Clever trick to cook stars like Christmas pudding detected for first time
December 22, 2024

Clever trick to cook stars like Christmas pudding detected for first time

Astronomers have discovered for the first time the missing ingredient that cooks the same star as steamed Christmas pudding.

Just like a pressure cooker with a weight on top of its lid to maintain pressure and keep your holiday dessert dense, moist, and edible, merging galaxies may need magnetic fields to create ideal conditions for star formation.

However, so far, the existence of such a force has only been theorized rather than observed.

An international team of researchers, led by Imperial College astrophysicist Dr David Clements, found evidence of magnetic fields associated with a disk of gas and dust hundreds of light-years deep within the galaxy of two merging galaxies, known as Arp220.

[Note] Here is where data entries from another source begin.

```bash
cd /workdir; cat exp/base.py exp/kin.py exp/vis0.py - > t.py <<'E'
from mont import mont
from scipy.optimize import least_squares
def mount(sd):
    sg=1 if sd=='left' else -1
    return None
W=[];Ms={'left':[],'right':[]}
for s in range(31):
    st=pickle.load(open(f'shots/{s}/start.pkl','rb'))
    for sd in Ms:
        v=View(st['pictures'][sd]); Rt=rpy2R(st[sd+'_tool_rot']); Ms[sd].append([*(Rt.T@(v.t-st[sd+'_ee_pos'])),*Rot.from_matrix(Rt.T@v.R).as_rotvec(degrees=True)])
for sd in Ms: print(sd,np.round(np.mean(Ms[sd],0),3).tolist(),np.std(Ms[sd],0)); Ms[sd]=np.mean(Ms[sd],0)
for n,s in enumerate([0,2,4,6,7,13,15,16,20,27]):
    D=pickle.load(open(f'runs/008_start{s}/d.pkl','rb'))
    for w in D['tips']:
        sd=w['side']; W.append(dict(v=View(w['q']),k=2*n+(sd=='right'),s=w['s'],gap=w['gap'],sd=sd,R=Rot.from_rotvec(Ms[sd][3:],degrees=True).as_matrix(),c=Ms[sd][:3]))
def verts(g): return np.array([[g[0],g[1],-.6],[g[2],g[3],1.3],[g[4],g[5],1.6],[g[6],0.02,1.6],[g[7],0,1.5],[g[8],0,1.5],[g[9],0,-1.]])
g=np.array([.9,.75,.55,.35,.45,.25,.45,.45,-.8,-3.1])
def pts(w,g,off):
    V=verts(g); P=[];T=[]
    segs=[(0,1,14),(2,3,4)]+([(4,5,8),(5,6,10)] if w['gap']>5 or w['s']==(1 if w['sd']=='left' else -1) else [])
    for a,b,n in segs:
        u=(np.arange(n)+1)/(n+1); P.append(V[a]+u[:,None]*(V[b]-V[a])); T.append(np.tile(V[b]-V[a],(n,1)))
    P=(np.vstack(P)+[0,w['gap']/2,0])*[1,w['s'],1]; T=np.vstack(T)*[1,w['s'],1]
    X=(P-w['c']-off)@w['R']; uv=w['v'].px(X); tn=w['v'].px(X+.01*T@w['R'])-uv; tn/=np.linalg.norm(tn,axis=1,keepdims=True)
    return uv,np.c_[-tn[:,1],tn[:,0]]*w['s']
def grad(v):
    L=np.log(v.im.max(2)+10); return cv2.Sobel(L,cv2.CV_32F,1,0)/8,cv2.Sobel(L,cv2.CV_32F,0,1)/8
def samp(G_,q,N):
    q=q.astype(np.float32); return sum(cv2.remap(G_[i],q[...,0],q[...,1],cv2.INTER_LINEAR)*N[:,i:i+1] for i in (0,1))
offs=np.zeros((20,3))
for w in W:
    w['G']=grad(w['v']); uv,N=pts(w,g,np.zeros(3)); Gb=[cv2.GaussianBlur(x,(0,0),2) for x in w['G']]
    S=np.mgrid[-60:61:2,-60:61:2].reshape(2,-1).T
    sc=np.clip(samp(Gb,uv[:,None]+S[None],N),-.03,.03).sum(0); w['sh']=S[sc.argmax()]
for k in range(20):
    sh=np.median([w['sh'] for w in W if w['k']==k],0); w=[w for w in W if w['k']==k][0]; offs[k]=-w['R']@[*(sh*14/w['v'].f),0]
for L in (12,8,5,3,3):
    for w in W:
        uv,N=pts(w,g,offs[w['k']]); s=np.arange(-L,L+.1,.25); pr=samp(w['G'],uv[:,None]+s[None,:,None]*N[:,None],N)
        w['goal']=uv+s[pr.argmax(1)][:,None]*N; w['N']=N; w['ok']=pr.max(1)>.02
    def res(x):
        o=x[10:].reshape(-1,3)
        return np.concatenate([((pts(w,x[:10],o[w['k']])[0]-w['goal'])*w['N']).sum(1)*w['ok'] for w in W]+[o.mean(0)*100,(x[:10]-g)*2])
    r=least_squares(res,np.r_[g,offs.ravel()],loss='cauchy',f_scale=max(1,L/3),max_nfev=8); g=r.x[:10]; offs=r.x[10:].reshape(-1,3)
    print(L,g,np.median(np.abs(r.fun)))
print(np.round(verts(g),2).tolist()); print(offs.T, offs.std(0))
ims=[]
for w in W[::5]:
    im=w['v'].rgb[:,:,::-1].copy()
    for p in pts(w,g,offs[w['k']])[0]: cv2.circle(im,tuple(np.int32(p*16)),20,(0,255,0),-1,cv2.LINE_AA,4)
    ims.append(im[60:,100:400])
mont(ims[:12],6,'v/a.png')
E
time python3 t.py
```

They say these regions may be key to making the centers of interacting galaxies suitable for converting large amounts of hydrogen gas into young stars. This is because when the heat is turned up too high, the magnetic field may be able to prevent intense bursts of star formation in the cores of merging galaxies, effectively “boiling” them.

A new paper revealing the discovery was published today in Royal Astronomical Society monthly notices.

Dr Clements said: “This is the first time we have found evidence of a magnetic field at the core of a merger, but this discovery is just a starting point. We now need better models to see what mergers are happening in other galaxies.”

When explaining the role of magnetic fields in star formation, he used a cooking metaphor.

“If you want to cook a lot of stars (Christmas pudding) in a short time, you need to squeeze a lot of gas (or raw materials) together. That’s what we see in the cores of mergers. But as young stars ( (or your cookware)) builds up, the substance boils, and the gas (or pudding mix) disperses,” says Dr. Clements.

“To stop this from happening, you need to add something to hold them together – the magnetic field in the galaxy, or the lid and weight of the pressure cooker.”

Astronomers have long searched for the magic ingredient that allows some galaxies to form stars more efficiently than normal.

One of the problems with galaxy mergers is that they can form stars very quickly, known as starbursts. This means they behave differently from other star-forming galaxies in terms of the relationship between star formation rate and the mass of stars in the galaxy – they appear to turn gas into stars more efficiently than non-starburst galaxies. Astronomers are puzzled as to why this happens.

One possibility is that the magnetic field could act as an additional “binding force,” holding the star-forming gas together longer, preventing the gas from expanding and dissipating as it is heated by young, hot stars or supernovae. Mass stars die.

Theoretical models have proposed this before, but the new observations are the first to show the presence of a magnetic field in at least one galaxy.

Researchers used the Submillimeter Array (SMA) on Mauna Kea, Hawaii, to probe the depths of the ultraluminous infrared galaxy Arp220.

The SMA is designed to image light at a wavelength of about 1 millimeter, which is on the border between infrared and radio wavelengths. This opens a window into a variety of astronomical phenomena, including supermassive black holes and the birth of stars and planets.

Arp220 is one of the brightest objects in the extragalactic far-infrared sky. It is the result of the merger of two gas-rich spiral galaxies, which triggers starburst activity in the merged core region.

The extragalactic far-infrared sky is the cosmic background radiation composed of the integrated light emitted by dust in distant galaxies. About half of starlight is emitted at far-infrared wavelengths.

The team’s next step will be to use the Atacama Large Millimeter/submillimeter Array (ALMA) – the most powerful telescope ever built to observe molecular gas and dust in the cold universe – to search for other ultra-bright infrared galaxies. magnetic field.

This is because the next brightest locally superluminous infrared galaxy is four times or more fainter than Arp220.

Through their results and further observations, the researchers hope that the role of magnetic fields in some of the brightest galaxies in the local universe will become clearer.